Written by Kieran Harte

On 20 June 2024 last, the Court of Justice of the European Union (CJEU) in two joined cases C‑182/22 and C‑189/22, Scalable Capital, provided some further clarification concerning compensation for non-material damage under Article 82(1) of the EU General Data Protection Regulation (GDPR) arising from the theft by third parties unknown of personal data, and following a request for a preliminary ruling. The decision has effectively raised the bar for claiming non-material damages in respect of “identity theft”, in that it requires proof of actual misuse of the data by a third party.

Background

The case related to two complainants in Germany that sought to recover damages for non-material loss as a result of the theft of their personal data stored on a trading application managed by Scalable Capital. Scalable Capital maintained that the personal data had not been used fraudulently.

The Amtsgericht München (local court in Munich) referred a number of questions to the CJEU for guidance regarding the appropriate level of compensation, whether mere loss of control over personal data was actionable where there was no evidence of subsequent exploitation, and whether gaining possession of the personal data by third parties constituted “identity theft”.

CJEU Decision

The court found that Article 82(1) of the GDPR should be interpreted as a compensatory function (i.e. not punitive) that allowed the damage suffered to be compensated in full. Furthermore, the severity and the possible intentional nature of the infringement of the GDPR is not required to be considered for the purposes of compensation. The court also found that the damage caused by a personal data breach is not, by its nature, less significant than a physical injury. It held that it is for the national courts to apply the domestic criteria for determining the extent of financial compensation, provided that the principles of equivalence and effectiveness of EU law are observed. Moreover, a national court may, where that damage is not serious, compensate for it by awarding minimal compensation to the data subject, provided that it compensates in full the damage suffered. Finally, in order to qualify for compensation, the identity of a person affected by a theft of personal data must have actually been misused by a third party. However, compensation for non-material damage caused by the theft of personal data cannot be limited to cases where it is demonstrated that the data theft subsequently gave rise to identity theft or fraud.
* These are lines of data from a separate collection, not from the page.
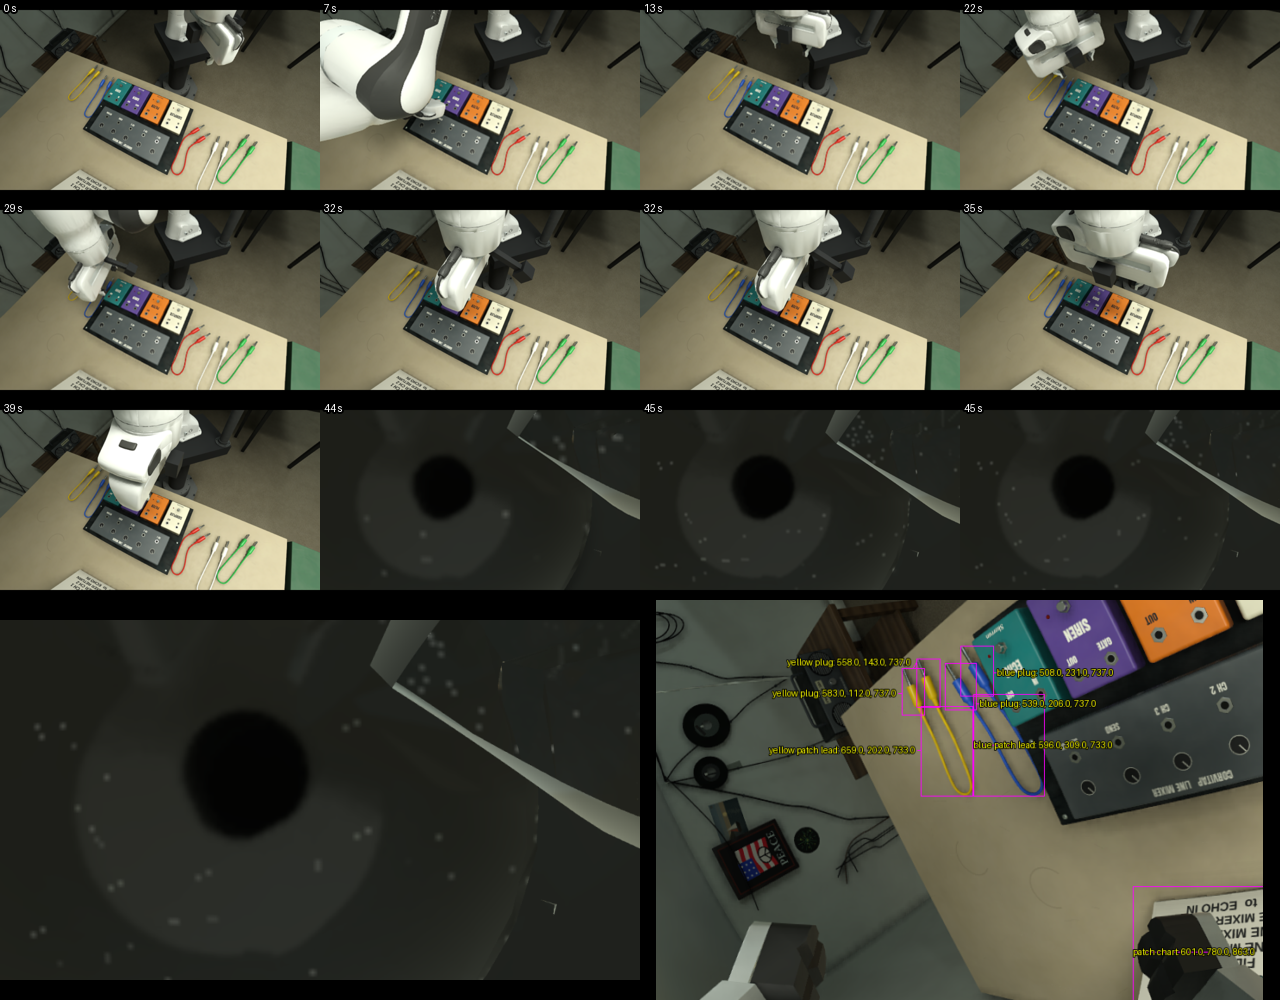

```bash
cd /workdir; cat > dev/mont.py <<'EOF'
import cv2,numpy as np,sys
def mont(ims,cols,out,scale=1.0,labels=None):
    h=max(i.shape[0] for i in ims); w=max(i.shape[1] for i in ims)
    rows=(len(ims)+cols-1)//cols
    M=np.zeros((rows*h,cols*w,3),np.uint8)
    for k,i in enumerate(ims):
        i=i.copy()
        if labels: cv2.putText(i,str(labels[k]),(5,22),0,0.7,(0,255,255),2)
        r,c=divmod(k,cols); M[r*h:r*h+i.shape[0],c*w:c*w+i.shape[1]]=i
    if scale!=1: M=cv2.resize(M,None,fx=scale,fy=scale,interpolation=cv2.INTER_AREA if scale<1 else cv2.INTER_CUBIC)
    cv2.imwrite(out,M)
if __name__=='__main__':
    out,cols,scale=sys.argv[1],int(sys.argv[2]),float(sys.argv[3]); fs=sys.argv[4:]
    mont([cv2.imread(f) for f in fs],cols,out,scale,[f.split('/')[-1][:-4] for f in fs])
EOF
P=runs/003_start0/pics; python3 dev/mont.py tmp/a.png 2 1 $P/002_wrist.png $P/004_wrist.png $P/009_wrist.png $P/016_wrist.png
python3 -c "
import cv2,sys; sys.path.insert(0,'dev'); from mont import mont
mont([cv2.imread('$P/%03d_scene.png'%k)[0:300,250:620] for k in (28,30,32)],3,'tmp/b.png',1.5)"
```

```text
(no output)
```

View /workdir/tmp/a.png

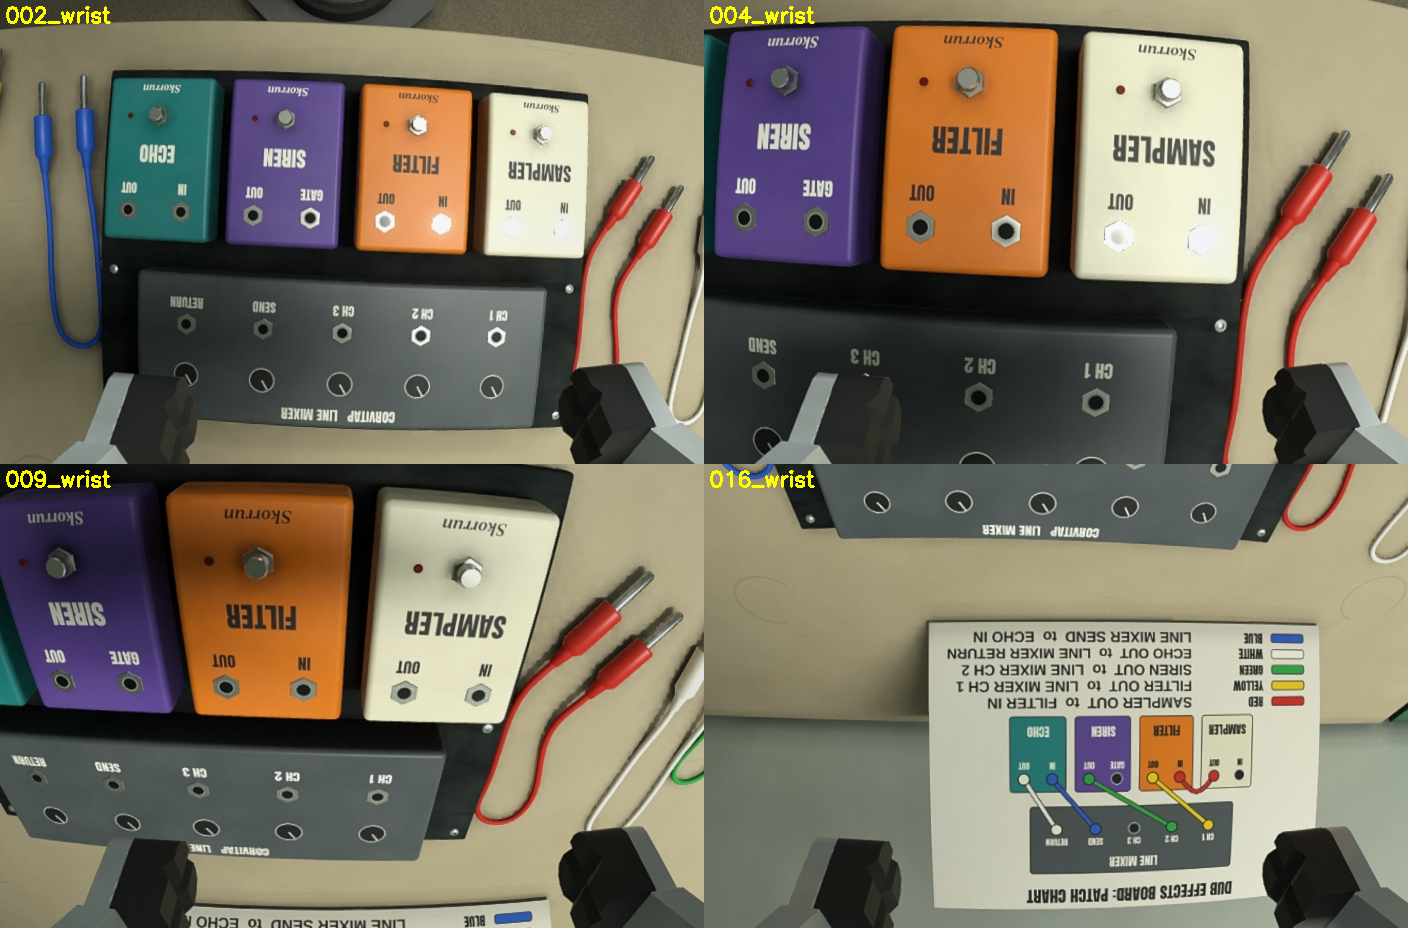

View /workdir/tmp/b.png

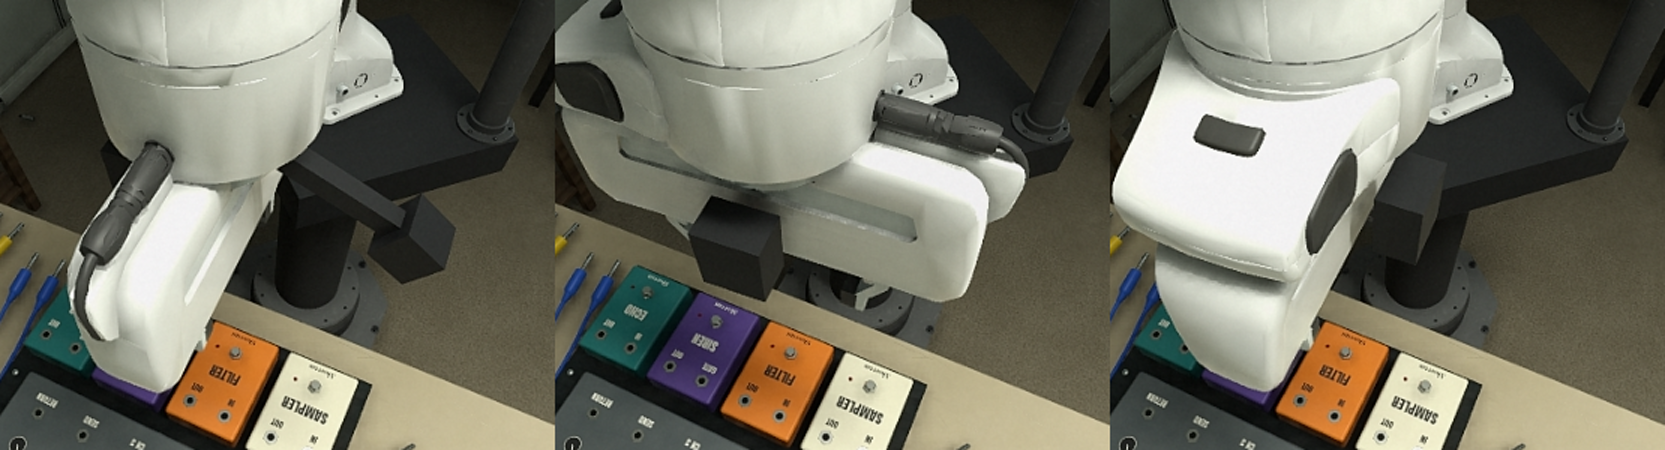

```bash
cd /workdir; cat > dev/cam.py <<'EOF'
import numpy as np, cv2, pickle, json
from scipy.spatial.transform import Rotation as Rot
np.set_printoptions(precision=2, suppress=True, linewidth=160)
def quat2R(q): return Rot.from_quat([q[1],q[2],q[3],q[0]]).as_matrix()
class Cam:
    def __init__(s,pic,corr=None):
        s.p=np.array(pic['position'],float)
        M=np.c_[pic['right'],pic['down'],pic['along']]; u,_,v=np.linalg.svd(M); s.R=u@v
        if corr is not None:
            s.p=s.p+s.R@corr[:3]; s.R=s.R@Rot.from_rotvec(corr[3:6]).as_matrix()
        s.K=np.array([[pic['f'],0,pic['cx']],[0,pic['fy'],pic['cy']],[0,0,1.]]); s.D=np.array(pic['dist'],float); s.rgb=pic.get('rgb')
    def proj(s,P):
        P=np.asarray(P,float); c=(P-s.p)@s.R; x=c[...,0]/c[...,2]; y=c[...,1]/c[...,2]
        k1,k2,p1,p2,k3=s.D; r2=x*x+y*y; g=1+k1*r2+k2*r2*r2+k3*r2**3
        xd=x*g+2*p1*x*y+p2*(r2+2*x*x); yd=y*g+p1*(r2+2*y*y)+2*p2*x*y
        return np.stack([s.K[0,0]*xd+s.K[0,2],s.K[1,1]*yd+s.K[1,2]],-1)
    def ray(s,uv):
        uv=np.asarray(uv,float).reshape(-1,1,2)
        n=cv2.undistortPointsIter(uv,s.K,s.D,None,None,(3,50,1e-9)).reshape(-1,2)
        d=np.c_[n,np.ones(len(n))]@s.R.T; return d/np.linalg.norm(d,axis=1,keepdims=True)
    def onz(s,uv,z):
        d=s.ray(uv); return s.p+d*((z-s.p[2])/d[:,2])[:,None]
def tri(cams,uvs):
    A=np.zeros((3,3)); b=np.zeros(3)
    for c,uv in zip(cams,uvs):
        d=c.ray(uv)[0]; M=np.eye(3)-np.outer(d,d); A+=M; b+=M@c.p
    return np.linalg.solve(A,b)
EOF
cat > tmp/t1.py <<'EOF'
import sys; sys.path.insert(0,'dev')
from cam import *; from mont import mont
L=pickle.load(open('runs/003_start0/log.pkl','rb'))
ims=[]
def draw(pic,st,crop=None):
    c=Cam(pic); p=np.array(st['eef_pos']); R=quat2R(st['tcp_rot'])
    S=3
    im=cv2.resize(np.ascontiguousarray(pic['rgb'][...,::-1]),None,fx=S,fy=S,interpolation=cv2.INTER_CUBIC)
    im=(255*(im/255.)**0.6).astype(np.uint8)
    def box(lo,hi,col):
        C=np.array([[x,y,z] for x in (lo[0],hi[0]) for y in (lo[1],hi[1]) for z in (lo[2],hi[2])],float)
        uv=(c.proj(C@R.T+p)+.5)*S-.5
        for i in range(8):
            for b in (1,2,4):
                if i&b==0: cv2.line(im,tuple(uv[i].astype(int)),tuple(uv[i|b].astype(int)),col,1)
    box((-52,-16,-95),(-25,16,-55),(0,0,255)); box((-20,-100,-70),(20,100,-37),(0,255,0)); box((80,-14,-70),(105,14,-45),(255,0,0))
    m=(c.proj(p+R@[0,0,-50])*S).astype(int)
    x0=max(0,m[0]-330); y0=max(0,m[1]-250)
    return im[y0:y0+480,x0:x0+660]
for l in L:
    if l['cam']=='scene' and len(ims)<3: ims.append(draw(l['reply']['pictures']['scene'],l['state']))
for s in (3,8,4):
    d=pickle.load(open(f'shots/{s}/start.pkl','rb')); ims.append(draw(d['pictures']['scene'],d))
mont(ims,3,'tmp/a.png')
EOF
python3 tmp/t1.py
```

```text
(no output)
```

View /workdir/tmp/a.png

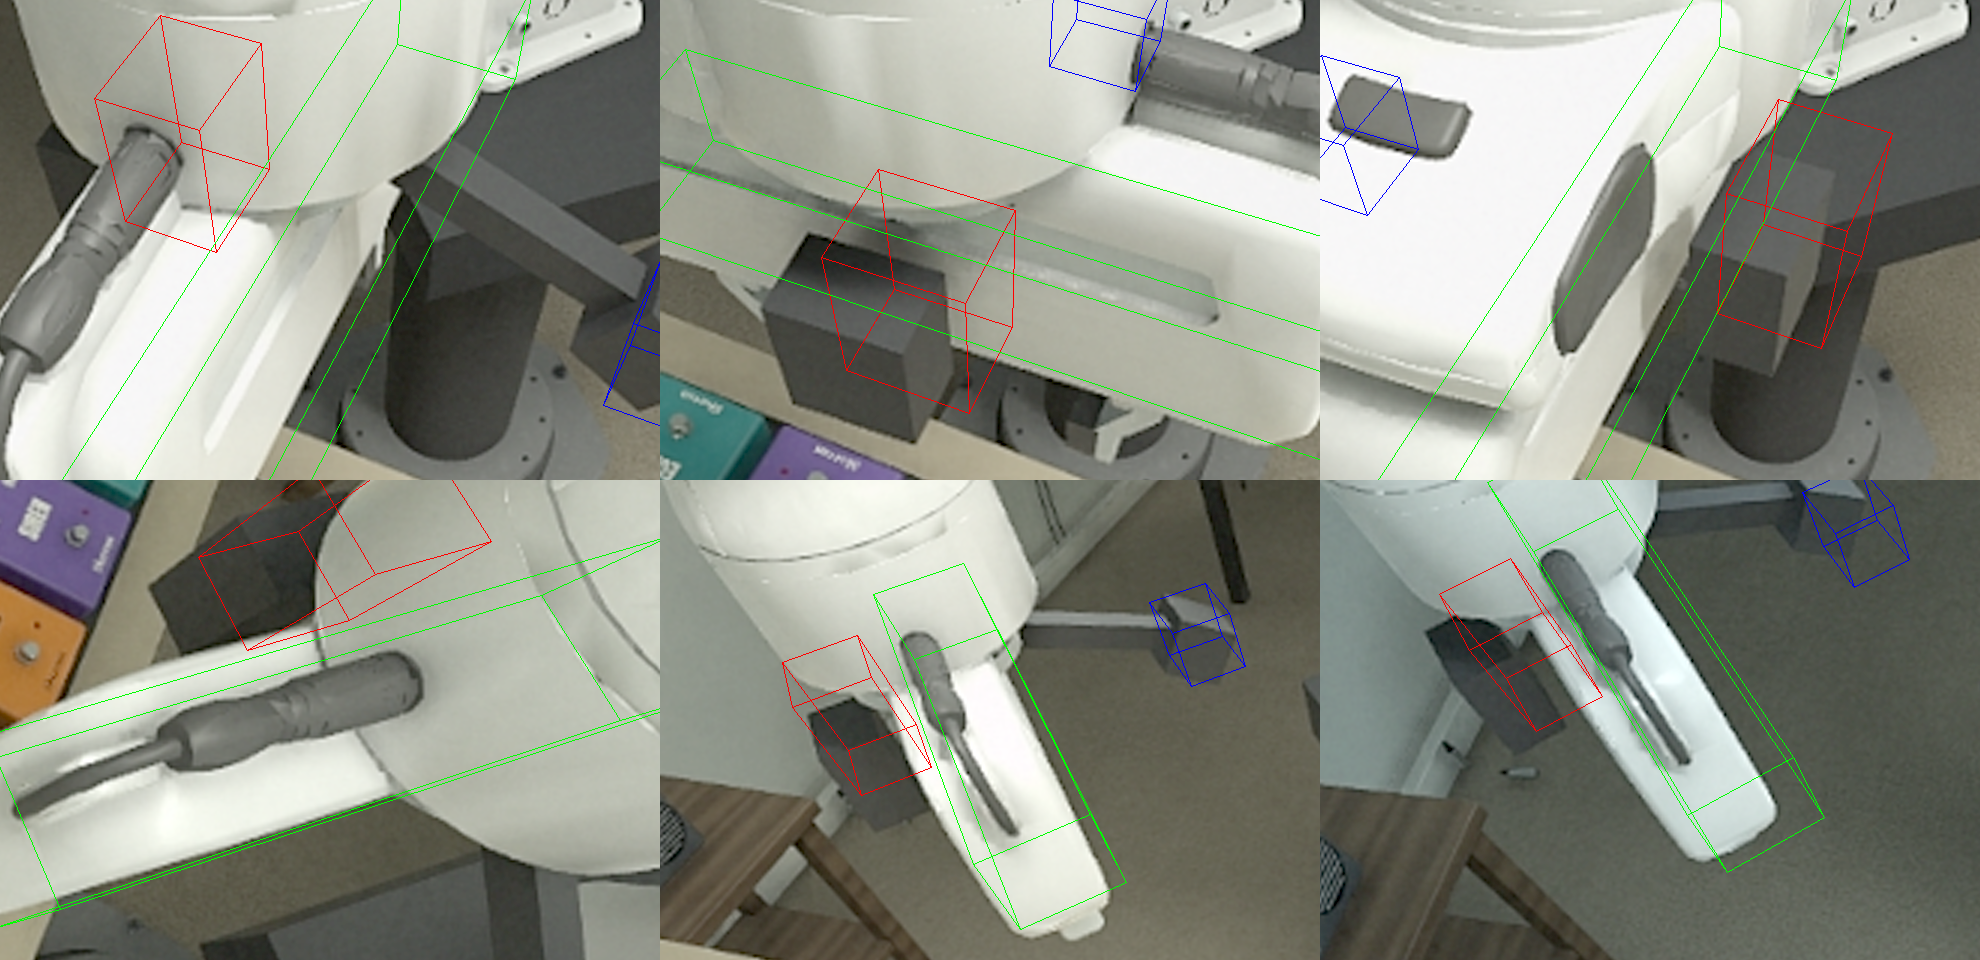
The decision has confirmed previous CJEU decisions to the effect that a data subject will only be entitled to compensation for loss of control or theft of their data under the regulation if there has been an infringement of GDPR, that infringement caused him or her damage, and there was a causal link between the infringement and the damage (see the judgment in ‘Österreichische Post). However, it also appears to indicate that there is a low threshold for recovering compensation generally for non-material damage, and that a data subject may obtain compensation for an infringement of GDPR resulting in loss of control or theft of their data (irrespective of whether it has been misused and constitutes “identity theft”), so long as the data subject can demonstrate that said loss of control or theft caused them some form of non-material damage (i.e. for example distress or upset), and the damaged was caused by an infringement of the GDPR.